Likewise, the translation can make something appear more Western that it really is, e.g. translating “samurai” as “knight.”
"After all, there is no lack of religion in Western games and RPGs as well, but most of them feature Western Orthodox religion as well, and never the Eastern religions. "
Not so. I’ve never played a fantasy RPG videogame* where you play a character belonging to an actual modern-day Western religion. (“Hmmm … should I make this character an Archbishop, a Minister, a Rabbi, or an Imam?”) Apart from some terminology (e.g. “Cleric,” “Priest”) and some concepts (monestaries, holy water, etc), most religion in Western fantasy RPG videogames is in fact a made-up mixture of long-dead pagan religions and convenient game mechanics.

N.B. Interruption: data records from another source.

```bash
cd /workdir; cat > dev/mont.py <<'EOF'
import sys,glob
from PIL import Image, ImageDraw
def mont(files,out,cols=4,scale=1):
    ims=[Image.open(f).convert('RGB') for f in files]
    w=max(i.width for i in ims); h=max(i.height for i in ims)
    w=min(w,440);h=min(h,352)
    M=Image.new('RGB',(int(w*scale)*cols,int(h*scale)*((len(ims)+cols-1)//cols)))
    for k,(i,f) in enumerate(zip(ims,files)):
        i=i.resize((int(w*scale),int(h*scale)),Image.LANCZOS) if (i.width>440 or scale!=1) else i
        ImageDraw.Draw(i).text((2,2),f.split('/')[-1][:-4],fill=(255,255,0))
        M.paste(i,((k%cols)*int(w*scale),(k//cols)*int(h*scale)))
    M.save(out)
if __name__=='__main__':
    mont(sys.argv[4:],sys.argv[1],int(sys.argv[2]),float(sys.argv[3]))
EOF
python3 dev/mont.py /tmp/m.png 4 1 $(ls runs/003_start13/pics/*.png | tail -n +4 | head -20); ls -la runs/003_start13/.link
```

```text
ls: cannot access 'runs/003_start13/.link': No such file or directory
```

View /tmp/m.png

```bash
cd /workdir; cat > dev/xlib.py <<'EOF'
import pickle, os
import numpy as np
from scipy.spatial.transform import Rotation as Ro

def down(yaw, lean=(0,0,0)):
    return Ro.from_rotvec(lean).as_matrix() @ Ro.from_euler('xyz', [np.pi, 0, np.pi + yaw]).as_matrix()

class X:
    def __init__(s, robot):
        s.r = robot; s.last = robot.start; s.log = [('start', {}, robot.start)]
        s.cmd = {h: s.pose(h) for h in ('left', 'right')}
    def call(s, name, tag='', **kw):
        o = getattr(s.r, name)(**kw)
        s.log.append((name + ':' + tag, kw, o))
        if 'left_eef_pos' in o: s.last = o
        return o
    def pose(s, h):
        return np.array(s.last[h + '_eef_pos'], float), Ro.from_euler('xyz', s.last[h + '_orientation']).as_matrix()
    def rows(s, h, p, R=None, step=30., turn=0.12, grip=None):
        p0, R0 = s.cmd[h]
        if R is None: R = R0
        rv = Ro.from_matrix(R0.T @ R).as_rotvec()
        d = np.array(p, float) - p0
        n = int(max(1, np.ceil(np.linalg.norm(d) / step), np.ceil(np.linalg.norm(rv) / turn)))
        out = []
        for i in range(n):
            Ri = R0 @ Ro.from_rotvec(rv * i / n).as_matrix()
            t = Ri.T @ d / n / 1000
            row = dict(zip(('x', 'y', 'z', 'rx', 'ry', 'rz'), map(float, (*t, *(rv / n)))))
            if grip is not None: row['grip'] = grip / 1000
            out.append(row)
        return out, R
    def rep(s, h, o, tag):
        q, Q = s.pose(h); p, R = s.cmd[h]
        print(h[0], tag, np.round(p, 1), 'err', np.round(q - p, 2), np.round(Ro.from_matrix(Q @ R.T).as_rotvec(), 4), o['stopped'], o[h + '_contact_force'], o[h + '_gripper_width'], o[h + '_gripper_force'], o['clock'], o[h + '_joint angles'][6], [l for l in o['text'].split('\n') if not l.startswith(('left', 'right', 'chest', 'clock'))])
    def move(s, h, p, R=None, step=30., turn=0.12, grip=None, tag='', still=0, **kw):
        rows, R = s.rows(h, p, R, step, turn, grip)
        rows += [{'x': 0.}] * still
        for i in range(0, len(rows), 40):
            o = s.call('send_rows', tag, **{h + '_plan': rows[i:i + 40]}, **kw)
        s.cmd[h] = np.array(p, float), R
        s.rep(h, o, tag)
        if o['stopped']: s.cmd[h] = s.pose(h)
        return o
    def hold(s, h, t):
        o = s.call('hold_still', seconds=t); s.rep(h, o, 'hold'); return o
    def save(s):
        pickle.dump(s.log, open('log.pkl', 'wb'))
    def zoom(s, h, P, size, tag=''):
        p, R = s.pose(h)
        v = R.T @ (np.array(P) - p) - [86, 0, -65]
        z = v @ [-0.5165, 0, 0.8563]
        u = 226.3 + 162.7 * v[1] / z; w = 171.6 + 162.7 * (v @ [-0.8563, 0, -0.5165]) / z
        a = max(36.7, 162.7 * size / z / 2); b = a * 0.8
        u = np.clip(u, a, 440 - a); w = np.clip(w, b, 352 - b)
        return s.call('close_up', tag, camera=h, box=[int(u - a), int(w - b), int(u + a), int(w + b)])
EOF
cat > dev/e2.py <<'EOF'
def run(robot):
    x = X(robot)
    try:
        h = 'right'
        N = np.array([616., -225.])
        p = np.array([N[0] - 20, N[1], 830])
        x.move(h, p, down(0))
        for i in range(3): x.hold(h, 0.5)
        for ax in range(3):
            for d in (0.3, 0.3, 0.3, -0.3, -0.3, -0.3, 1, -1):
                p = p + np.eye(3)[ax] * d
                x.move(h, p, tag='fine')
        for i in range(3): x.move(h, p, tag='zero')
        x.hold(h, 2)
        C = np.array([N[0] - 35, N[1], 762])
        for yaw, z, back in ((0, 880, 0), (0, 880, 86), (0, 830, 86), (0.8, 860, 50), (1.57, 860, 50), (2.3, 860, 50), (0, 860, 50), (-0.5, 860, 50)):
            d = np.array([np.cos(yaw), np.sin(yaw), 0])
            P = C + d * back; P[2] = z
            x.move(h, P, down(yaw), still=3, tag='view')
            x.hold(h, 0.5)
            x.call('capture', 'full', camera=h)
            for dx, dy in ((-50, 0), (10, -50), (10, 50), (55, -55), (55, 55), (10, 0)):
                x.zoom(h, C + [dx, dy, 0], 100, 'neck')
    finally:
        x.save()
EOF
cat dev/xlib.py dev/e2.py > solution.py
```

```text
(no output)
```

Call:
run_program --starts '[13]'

There are good reasons for this. One, it avoids offending people: not everone wants to see their deeply held beliefs turned into a recipe book for killing giant rats and bandits. Two, it’s a lot easier for the game designer to make the religion fit the game than to make the game fit the religion.
*Well, OK, there was one: Darklands. And pen-and-paper RPGs are less concerned with offending people, so there have been a fair number of pen-and-paper RPGs that use real Western religions.